Input: mat = [[0,0,0],[0,1,0],[0,0,0]]
Output: [[0,0,0],[0,1,0],[0,0,0]]


Example 2:

Input: mat = [[0,0,0],[0,1,0],[1,1,1]]
Output: [[0,0,0],[0,1,0],[1,2,1]]


Constraints:

• m == mat.length
• n == mat[i].length
• 1 <= m, n <= 104
• 1 <= m * n <= 104
• mat[i][j] is either 0 or 1.
• There is at least one 0 in mat.

## Solutions

Method One: Multi-source BFS

Initialize the result matrix ans, where the distance of all zeros is 0, and thus the distance of all ones is -1.
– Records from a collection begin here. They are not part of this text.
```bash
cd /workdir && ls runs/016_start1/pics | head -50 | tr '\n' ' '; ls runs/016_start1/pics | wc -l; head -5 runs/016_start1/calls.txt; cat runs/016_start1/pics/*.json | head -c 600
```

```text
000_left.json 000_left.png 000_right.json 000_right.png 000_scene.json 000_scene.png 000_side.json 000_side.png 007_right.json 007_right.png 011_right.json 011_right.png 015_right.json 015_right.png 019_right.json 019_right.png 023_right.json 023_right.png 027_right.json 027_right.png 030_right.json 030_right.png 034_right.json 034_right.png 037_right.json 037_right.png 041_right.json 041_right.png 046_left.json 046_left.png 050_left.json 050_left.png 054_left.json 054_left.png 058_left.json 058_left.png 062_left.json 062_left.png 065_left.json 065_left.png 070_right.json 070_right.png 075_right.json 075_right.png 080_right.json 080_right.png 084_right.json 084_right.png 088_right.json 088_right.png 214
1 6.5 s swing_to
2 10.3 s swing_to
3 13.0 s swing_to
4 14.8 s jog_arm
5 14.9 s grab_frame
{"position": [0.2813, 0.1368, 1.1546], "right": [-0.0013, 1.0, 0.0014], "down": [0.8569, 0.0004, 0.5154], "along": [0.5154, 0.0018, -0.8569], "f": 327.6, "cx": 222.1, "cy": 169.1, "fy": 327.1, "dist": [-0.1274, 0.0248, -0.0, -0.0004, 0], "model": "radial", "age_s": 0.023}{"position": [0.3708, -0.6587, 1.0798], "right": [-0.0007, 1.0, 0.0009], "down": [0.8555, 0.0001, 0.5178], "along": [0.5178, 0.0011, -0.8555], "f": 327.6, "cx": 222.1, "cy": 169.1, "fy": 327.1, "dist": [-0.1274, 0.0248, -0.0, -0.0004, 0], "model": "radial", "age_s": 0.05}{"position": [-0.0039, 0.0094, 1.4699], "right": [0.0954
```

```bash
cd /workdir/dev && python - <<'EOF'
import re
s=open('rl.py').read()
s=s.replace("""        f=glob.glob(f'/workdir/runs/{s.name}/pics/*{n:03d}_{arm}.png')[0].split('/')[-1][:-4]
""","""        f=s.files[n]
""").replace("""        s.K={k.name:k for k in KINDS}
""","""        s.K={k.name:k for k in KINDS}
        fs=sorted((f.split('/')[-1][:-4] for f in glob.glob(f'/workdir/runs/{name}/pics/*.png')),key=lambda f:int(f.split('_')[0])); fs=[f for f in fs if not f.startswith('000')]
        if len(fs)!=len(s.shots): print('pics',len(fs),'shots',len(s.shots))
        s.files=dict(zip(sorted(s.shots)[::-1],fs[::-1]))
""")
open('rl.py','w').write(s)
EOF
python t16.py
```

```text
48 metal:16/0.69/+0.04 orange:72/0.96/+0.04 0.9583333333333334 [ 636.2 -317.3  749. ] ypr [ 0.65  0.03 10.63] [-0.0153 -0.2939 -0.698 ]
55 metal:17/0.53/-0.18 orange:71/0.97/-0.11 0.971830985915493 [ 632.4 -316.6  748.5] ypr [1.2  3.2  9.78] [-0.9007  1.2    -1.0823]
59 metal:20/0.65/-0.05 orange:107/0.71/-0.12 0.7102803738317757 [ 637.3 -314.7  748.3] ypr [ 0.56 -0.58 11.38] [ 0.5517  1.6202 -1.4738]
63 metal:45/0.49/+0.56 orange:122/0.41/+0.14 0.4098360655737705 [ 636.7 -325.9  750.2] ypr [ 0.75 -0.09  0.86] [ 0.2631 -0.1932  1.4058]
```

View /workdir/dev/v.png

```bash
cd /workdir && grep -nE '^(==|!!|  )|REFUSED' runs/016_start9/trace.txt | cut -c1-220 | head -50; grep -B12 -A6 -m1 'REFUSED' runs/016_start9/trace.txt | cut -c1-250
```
Initialize a queue q to store the positions to be checked by BFS, and enqueue all positions of zeros.

Continually dequeue elements p(i, j) from queue q, inspecting the four neighboring points.

For each neighbor (x, y), if ans[x][y] = -1, then update ans[x][y] = ans[i][j] + 1.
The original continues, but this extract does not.